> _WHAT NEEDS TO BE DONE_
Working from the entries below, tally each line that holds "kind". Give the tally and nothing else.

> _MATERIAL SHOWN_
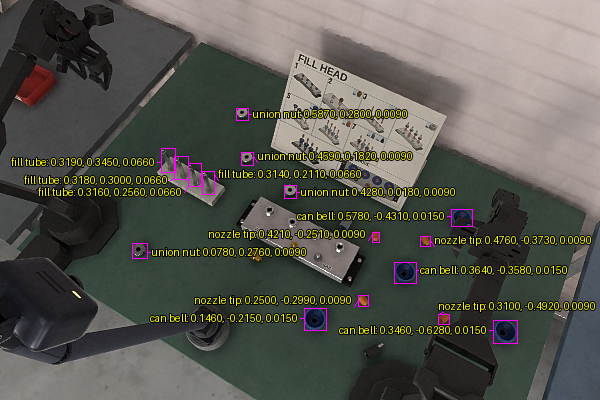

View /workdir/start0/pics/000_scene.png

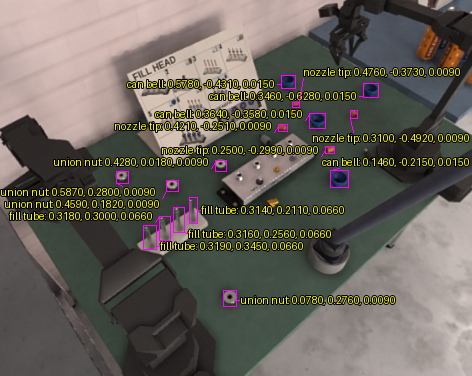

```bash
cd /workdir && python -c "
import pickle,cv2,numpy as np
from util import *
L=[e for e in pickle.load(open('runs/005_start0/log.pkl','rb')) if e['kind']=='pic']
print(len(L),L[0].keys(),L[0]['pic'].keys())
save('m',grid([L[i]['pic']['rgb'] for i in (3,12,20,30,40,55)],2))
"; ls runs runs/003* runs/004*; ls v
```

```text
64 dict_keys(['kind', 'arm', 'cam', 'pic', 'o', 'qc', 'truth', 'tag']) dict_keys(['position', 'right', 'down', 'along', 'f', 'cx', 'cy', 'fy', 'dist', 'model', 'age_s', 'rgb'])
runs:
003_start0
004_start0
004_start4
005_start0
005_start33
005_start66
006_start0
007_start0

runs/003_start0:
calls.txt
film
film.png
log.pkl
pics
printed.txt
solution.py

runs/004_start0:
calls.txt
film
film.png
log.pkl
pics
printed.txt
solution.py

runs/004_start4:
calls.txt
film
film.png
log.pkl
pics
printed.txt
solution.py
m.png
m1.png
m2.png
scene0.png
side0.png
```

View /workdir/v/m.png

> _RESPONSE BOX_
2